The following is the beginning of a book review by Linda Colley of Jenny Uglow’s In These Times: Living in Britain Through Napoleon’s Wars, 1793-1815. The review is entitled “Facing Napoleon’s Own EU” and can be found in the November 5, 2015 issue of The New York Review of Books.
Throughout 1940, Virginia Woolf struggled with the terrors and mysteries of war. Neither of the Woolfs knew that their names were on the “black list” of Britons set to be arrested—and presumably killed—in the event of a successful Nazi invasion, but since [husband] Leonard was Jewish, the couple prepared for the worst.

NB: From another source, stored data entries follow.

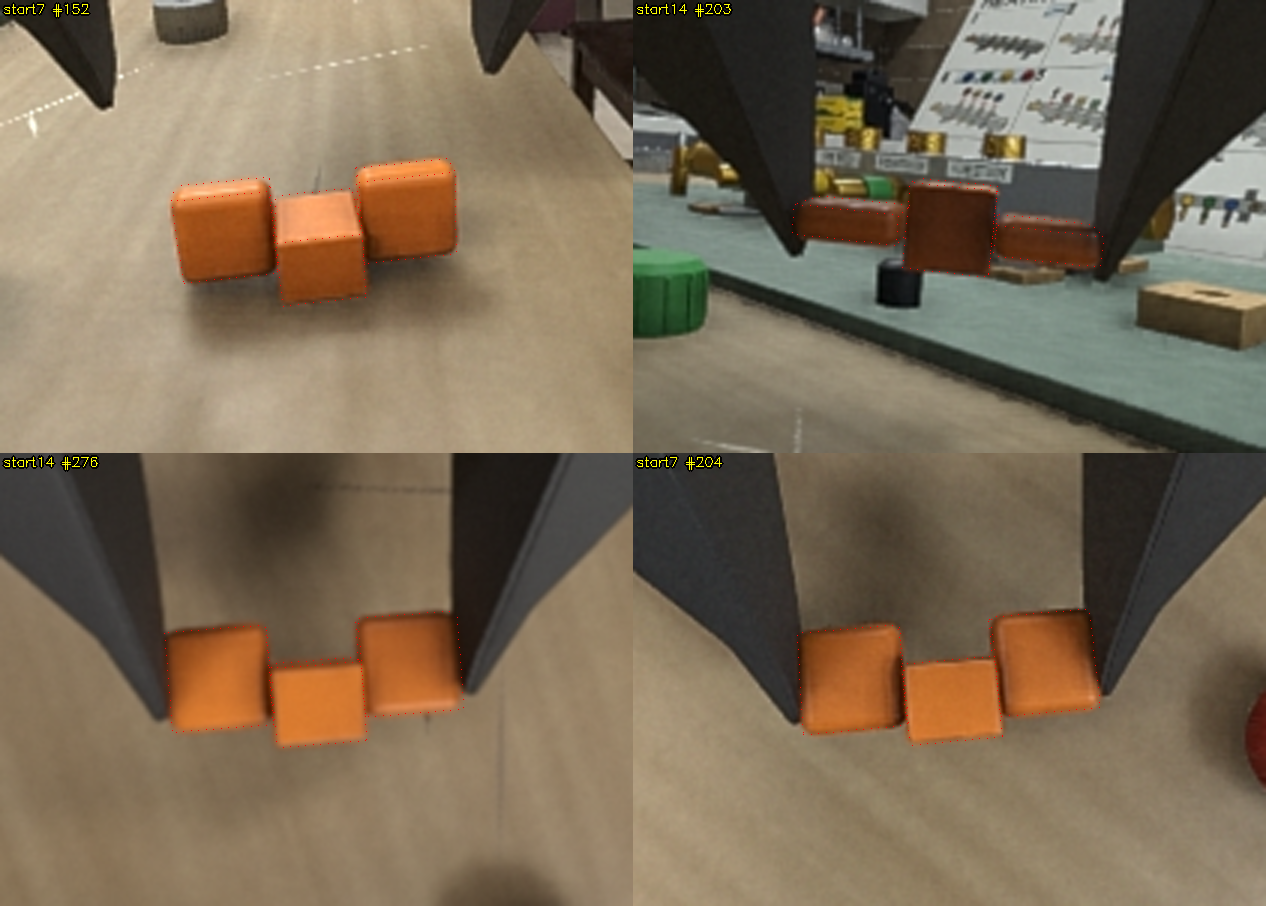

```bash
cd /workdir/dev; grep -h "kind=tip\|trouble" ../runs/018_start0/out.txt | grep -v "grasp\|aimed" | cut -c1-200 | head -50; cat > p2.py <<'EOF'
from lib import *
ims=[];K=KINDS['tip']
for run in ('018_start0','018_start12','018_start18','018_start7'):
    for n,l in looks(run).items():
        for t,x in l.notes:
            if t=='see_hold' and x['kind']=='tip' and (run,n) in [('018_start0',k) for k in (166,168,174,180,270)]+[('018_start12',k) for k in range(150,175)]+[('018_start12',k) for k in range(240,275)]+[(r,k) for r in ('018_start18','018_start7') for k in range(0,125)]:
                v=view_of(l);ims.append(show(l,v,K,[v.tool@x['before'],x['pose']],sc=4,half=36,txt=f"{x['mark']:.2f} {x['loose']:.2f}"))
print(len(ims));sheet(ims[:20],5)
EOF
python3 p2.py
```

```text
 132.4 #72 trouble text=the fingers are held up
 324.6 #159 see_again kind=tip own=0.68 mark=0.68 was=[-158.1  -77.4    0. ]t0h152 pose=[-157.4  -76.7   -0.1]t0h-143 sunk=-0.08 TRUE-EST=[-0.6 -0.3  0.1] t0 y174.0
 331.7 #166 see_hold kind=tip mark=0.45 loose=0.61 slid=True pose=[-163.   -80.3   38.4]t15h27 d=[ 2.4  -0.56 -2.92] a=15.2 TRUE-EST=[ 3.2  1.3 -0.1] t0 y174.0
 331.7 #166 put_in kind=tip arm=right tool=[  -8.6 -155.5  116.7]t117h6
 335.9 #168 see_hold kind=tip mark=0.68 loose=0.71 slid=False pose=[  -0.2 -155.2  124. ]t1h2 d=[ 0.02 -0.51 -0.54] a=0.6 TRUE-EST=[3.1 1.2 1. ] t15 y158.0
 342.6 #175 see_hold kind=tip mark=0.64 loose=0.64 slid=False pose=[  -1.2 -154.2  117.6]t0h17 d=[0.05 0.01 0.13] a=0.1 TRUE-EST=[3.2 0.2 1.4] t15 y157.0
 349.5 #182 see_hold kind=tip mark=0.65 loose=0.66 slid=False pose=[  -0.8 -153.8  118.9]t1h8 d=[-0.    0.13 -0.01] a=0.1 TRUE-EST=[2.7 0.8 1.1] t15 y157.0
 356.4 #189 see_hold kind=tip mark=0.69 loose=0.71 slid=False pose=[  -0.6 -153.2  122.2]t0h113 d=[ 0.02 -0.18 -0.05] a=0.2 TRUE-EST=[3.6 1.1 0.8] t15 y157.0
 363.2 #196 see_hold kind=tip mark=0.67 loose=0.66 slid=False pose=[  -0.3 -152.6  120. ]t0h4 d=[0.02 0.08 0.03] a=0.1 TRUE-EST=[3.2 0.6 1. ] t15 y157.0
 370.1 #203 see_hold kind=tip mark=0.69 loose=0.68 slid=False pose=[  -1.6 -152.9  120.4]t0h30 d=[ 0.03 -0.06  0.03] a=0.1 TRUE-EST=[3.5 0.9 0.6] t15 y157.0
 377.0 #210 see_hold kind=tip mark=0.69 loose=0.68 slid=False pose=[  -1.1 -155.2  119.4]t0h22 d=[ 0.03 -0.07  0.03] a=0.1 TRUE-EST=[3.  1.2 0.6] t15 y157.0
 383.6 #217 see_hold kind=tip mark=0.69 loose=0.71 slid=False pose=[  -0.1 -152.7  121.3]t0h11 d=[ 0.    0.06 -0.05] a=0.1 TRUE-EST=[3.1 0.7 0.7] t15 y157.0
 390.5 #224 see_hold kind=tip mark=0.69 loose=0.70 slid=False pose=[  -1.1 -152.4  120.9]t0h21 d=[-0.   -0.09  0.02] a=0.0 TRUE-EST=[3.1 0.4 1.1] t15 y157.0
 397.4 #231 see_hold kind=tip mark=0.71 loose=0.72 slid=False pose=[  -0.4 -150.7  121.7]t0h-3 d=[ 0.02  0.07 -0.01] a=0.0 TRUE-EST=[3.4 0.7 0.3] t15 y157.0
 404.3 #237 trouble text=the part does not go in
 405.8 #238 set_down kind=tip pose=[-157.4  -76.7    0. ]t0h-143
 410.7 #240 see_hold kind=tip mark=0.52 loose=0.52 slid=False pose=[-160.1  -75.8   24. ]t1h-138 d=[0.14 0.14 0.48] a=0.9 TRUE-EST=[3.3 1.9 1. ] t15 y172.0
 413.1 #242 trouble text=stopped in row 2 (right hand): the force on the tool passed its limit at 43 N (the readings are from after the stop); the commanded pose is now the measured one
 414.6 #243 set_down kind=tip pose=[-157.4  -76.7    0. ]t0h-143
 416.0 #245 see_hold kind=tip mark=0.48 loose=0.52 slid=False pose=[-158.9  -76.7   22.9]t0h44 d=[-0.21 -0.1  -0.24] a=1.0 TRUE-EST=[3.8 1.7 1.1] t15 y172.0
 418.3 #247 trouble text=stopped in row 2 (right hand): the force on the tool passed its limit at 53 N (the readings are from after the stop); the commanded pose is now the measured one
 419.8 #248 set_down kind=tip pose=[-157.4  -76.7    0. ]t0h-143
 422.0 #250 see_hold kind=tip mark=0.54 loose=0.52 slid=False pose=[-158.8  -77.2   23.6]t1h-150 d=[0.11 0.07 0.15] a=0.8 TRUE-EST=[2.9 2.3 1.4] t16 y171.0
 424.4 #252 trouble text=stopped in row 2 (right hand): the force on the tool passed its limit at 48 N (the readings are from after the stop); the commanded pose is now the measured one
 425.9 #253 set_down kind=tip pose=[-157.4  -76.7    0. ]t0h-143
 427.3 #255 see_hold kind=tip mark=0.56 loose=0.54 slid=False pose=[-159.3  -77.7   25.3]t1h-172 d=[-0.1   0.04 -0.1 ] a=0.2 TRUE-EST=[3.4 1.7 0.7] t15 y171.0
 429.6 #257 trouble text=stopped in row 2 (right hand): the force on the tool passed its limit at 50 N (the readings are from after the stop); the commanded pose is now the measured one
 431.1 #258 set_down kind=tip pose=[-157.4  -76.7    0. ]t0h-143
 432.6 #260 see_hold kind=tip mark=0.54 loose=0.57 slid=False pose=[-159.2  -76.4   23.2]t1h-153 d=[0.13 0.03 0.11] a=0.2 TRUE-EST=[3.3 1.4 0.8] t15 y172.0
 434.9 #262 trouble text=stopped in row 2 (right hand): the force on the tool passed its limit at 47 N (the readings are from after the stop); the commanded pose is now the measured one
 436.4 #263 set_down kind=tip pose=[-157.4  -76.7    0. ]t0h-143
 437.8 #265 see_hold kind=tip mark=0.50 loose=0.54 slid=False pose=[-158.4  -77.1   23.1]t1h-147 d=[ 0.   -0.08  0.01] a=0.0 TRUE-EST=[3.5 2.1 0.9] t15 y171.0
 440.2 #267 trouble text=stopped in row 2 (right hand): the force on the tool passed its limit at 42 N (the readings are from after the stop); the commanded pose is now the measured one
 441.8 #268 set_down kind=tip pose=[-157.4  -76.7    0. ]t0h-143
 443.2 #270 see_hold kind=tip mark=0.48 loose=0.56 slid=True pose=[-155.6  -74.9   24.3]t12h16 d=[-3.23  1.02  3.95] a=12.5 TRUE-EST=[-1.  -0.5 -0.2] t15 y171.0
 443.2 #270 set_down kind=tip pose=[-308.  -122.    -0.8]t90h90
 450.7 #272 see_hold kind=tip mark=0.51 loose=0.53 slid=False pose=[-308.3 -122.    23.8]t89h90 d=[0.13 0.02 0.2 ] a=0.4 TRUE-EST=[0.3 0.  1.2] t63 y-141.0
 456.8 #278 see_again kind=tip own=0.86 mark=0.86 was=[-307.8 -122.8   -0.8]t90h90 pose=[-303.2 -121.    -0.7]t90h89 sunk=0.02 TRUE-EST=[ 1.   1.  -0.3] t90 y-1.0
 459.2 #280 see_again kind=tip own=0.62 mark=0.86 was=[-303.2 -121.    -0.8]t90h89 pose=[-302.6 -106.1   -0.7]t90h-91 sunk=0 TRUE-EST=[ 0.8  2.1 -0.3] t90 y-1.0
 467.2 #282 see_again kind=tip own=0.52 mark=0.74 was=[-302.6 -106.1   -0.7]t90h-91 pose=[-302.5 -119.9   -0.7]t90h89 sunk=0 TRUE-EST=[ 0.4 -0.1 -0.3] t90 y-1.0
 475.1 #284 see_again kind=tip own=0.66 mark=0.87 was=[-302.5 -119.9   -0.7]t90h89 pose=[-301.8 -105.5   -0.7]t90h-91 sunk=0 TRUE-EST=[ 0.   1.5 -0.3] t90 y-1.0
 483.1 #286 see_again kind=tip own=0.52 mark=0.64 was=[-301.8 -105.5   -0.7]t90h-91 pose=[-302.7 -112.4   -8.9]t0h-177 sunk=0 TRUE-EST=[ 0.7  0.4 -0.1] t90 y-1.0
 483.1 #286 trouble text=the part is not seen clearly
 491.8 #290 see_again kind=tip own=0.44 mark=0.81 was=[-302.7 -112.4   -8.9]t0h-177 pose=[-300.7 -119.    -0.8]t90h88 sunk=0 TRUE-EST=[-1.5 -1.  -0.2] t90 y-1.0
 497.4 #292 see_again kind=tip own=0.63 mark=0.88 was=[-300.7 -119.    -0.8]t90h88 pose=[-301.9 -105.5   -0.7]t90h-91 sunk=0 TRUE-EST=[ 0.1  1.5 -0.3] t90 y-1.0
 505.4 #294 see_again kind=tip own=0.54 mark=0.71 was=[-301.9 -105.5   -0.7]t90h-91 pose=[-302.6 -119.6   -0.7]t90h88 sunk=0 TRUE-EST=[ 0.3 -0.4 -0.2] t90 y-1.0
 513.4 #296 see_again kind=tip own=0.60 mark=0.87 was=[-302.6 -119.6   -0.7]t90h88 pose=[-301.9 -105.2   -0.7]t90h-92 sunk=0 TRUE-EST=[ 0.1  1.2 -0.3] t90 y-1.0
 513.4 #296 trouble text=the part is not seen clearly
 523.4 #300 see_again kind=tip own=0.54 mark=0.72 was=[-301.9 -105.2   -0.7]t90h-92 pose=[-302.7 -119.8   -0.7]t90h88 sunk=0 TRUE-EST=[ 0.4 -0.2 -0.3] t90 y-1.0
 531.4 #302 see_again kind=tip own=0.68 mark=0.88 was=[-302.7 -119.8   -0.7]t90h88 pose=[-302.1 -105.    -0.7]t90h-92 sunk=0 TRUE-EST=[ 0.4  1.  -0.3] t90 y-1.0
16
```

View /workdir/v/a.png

They hoarded gasoline in their garage so as to be able to kill themselves by inhaling carbon monoxide, and took the further precaution of of acquiring a deadly dose of morphine from a friend. But none of this protected them from hearing Hitler’s voice over the radio, or the noise of German bombers flying over their London house at night, rattling its windowpanes.
“Here they are again,” wrote Virginia in a famous essay published five months before her suicide. “It is a queer experience lying in the dark and listening to the zoom of a hornet which may at any moment sting you to death.” Earlier, she had written about how different all this was from British experience of the Napoleonic Wars. Both Jane Austen and Walter Scott lived through these conflicts, she noted, yet neither had mentioned it in their novels. This, she thought, demonstrated “that their model, their vision of human life, was not disturbed or agitated or changed by war. Nor were they themselves…. War were then remote:; wars were carried on by soldiers and sailors, not by private people.”
Unfortunately, Woolf was particularly prey to depression. Her house in London was destroyed by bombing, and her most recent book (a biography of her friend Roger Fry) was not well received. On March 28, 1941, she loaded her pockets with heavy stones and walked into the River Ouse, drowning herself. Her body was not found until weeks later. In her last note to her husband, she wrote:
Dearest, I feel certain that I am going mad again. I feel we can’t go through another of those terrible times. And I shan’t recover this time. I begin to hear voices, and I can’t concentrate. So I am doing what seems the best thing to do. You have given me the greatest possible happiness. You have been in every way all that anyone could be. I don’t think two people could have been happier till this terrible disease came. I can’t fight any longer. I know that I am spoiling your life, that without me you could work. And you will I know. You see I can’t even write this properly. I can’t read. What I want to say is I owe all the happiness of my life to you. You have been entirely patient with me and incredibly good. I want to say that—everybody knows it. If anybody could have saved me it would have been you. Everything has gone from me but the certainty of your goodness. I can’t go on spoiling your life any longer. I don’t think two people could have been happier than we have been.
So when you hear about ISIS and Donald Trump’s latest outrage, remember that it is still possible to survive, and even prevail. I look at Virginia Woolf’s face and cannot help falling in love with it.